I was aggregating content through RSS feeds, and everything was great until my server went down and I lost access to it. After that, I wasn’t about to rebuild everything from scratch because back in those days when you built something you had to build almost entirely from scratch with a ton of Google searching.
Lately, I’ve been disappointed in my experience with Drudge Report. I don’t feel like I’m getting all of the stories with no slant and it’s not up-to-date.
So I decided to bring back an old idea but make it new with a database that I controlled. A Python scraper, PHP and a database along with some extra help from Claude gave me all of the backend tooling that I needed for my news aggregator.
A cron job would run every 15 minutes to scrape the 15 sites I picked to fetch new content, including images. Then I realized that Claude Sonnet 4.6 has an impressive skill for creating front-end UIs. I put Claude to work on connecting the database to the front-end via APIs and next thing I knew I had the news aggregator I had been looking for.
Along with the main news aggregator, I also built out a sports scraper, finance scraper and a scraper to pull in story content from around the Division II PSAC.
Recap Generator
My original career path was as a Sports Information Director. My family never knew what that was either so to the uninitiated, that’s the person at college sporting events that records game stats, updates the website, writes news articles, updates social media and handles a multitude of other duties as assigned by the athletic department.
When I was in the business, writing a recap from a road game that you didn’t watch via live stream was very standard. We would get a stat file and write the story of the game from the play-by-play and box score. Typically, that would take 30-45 minutes to write.
More recently, there are some companies that have begun turning those files into full recaps but the cost of the service is prohibitive to most small colleges and universities.
That got me to thinking that there has to be a way to build something similar on my own. Again, using the power of Claude, I built a tool that accepts files from all major sports and spits out a recap in approximately 20 seconds.
I have a tester using the system as I would expect an SID to use it and he’s been genuinely impressed with its effectiveness.
What’s Coming Down the Line Next?
TennisStats
I mentioned that original career path of Sports Information. Well, tennis has always been kept in a program called StatCrew. StatCrew was built in the 90s and has become unfunctional over the last 10 years unless you do some wild hacks to your laptop to ensure it still works.

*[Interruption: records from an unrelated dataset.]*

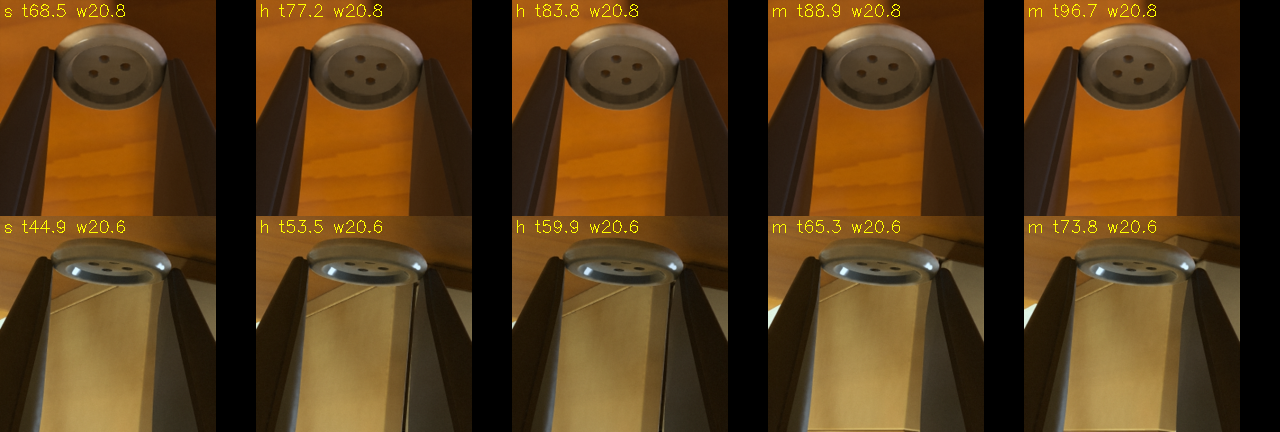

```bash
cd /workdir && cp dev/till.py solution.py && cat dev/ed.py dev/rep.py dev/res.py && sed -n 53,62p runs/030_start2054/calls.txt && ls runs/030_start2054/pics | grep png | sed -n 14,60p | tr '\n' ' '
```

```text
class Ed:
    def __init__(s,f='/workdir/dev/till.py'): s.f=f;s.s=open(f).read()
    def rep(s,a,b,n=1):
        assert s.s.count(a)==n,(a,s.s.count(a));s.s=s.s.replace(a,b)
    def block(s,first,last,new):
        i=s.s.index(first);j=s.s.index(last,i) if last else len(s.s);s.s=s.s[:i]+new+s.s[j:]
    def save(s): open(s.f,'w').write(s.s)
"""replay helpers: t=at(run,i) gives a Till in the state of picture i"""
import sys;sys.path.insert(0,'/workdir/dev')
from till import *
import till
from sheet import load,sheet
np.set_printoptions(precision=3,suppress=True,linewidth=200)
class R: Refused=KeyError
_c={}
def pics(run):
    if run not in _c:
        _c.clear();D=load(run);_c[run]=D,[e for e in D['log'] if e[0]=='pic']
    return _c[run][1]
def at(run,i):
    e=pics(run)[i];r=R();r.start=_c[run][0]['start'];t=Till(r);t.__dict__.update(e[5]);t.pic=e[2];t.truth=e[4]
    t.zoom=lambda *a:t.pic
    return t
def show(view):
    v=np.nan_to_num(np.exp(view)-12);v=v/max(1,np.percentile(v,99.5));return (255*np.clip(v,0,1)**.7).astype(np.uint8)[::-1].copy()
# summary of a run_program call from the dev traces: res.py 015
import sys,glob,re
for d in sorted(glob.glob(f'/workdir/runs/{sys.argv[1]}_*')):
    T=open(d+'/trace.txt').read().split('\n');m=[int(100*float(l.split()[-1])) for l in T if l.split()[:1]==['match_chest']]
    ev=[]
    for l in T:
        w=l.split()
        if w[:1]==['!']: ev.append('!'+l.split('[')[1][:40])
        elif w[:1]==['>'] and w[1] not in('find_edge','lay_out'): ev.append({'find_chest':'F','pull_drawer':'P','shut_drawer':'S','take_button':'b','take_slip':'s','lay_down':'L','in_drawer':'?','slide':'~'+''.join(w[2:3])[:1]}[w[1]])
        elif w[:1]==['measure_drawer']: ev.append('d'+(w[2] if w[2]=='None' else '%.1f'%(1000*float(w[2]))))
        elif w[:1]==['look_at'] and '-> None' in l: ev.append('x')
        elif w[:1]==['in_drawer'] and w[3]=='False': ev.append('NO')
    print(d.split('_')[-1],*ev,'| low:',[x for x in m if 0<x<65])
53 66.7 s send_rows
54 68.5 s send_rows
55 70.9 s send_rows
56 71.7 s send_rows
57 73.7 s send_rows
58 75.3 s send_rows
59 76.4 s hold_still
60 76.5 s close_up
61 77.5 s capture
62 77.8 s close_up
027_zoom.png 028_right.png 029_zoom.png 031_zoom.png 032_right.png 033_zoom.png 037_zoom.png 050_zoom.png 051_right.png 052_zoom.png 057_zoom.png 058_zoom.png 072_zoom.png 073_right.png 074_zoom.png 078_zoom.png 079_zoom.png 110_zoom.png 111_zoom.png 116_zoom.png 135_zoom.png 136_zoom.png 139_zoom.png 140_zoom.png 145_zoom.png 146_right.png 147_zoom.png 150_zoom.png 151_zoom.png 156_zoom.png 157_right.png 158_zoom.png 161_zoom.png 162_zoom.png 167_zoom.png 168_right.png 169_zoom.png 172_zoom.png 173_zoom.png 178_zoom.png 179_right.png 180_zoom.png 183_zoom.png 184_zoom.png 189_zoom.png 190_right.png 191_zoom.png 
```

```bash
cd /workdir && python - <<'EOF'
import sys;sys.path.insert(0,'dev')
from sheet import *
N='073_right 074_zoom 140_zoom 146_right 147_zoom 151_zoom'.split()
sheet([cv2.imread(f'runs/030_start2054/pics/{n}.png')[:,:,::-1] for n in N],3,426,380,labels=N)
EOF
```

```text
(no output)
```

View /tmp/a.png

You can't use it on an iPad or even a Mac.
Let’s fix that with a web interface that’s easy to use, but still generates files that can be used by SIDs to exchange information and update their websites.
Athletic Department Mobile App
I mentioned building a mobile app previously. That was built on Wordpress for the youth football league I helped with. This will include video from a third-party, news, schedules, advertising, push notifications and photo galleries.

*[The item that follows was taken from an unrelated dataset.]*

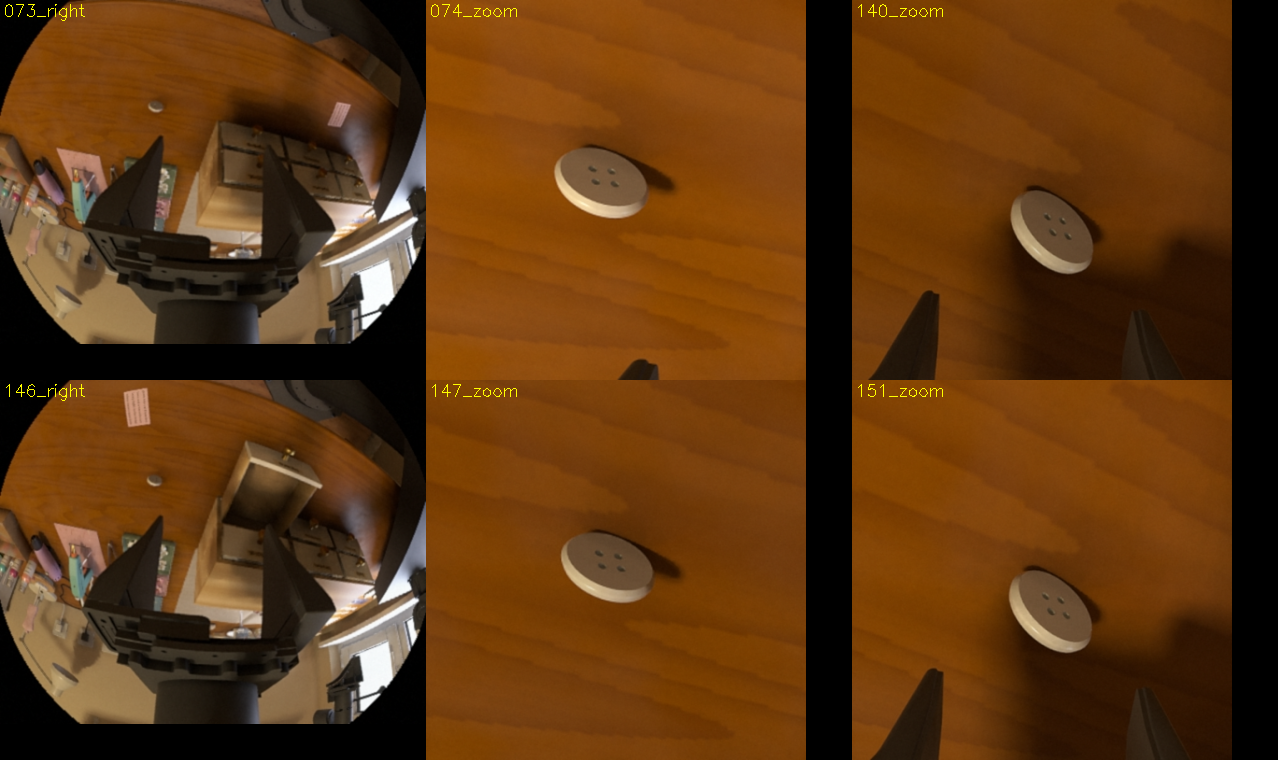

It’ll be iOS only at first, as I typically code in Swift. However, Kotlin coding isn’t completely foreign so maybe we’ll add that later.
College Wrestling Pick-Em
We’ve all picked a bracket for the NCAA tournament. Whether you used Yahoo, CBS Sports or ESPN that was a tool that kept score as you accurately picked winners of games. (Or if you're like most of us, inaccurately picked winners of games.)
I’m not really a big basketball fan though and I live in Penn State Wrestling territory. I’ve always been a huge fan of amateur wrestling and thought, why not wrestling pick-em?
Last year, my cousin ran his own pick-em which he maintained through an Excel sheet. This year, I want to throw that on its head and have all 320 bouts (10 weight classes, 33-seeded wrestlers) picked.